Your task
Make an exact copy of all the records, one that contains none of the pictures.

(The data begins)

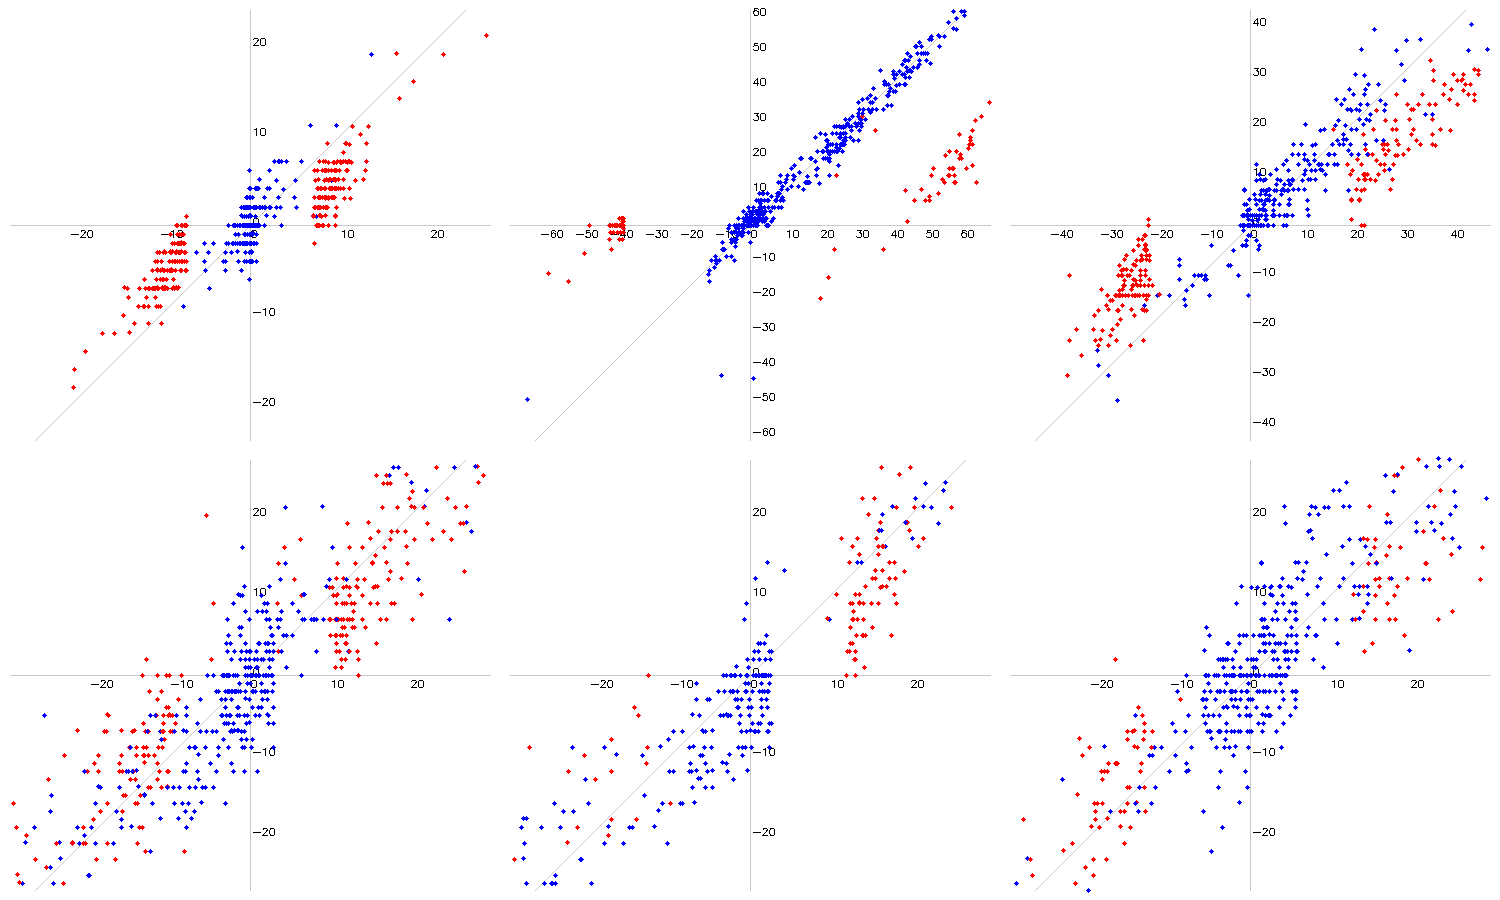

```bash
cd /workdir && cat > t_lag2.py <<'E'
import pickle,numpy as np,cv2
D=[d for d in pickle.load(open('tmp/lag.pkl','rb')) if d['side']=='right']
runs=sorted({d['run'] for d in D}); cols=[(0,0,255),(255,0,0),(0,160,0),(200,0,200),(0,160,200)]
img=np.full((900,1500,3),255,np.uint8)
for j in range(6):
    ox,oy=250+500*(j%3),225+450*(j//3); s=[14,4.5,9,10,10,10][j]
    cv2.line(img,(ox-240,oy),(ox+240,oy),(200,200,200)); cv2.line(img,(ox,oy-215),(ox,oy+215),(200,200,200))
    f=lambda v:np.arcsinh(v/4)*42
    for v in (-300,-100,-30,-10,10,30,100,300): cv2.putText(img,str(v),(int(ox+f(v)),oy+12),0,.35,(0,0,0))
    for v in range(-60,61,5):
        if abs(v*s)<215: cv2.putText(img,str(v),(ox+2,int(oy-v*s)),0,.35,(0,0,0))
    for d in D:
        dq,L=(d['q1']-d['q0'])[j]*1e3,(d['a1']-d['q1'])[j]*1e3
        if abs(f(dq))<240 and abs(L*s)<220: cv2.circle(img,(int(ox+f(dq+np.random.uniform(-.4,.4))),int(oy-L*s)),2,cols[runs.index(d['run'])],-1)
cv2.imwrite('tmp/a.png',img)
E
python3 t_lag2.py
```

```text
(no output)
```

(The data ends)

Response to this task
```bash
cd /workdir && cat > t_lag2.py <<'E'
import pickle,numpy as np,cv2
D=[d for d in pickle.load(open('tmp/lag.pkl','rb')) if d['side']=='right']
runs=sorted({d['run'] for d in D}); cols=[(0,0,255),(255,0,0),(0,160,0),(200,0,200),(0,160,200)]
img=np.full((900,1500,3),255,np.uint8)
for j in range(6):
    ox,oy=250+500*(j%3),225+450*(j//3); s=[14,4.5,9,10,10,10][j]
    cv2.line(img,(ox-240,oy),(ox+240,oy),(200,200,200)); cv2.line(img,(ox,oy-215),(ox,oy+215),(200,200,200))
    f=lambda v:np.arcsinh(v/4)*42
    for v in (-300,-100,-30,-10,10,30,100,300): cv2.putText(img,str(v),(int(ox+f(v)),oy+12),0,.35,(0,0,0))
    for v in range(-60,61,5):
        if abs(v*s)<215: cv2.putText(img,str(v),(ox+2,int(oy-v*s)),0,.35,(0,0,0))
    for d in D:
        dq,L=(d['q1']-d['q0'])[j]*1e3,(d['a1']-d['q1'])[j]*1e3
        if abs(f(dq))<240 and abs(L*s)<220: cv2.circle(img,(int(ox+f(dq+np.random.uniform(-.4,.4))),int(oy-L*s)),2,cols[runs.index(d['run'])],-1)
cv2.imwrite('tmp/a.png',img)
E
python3 t_lag2.py
```

```text
(no output)
```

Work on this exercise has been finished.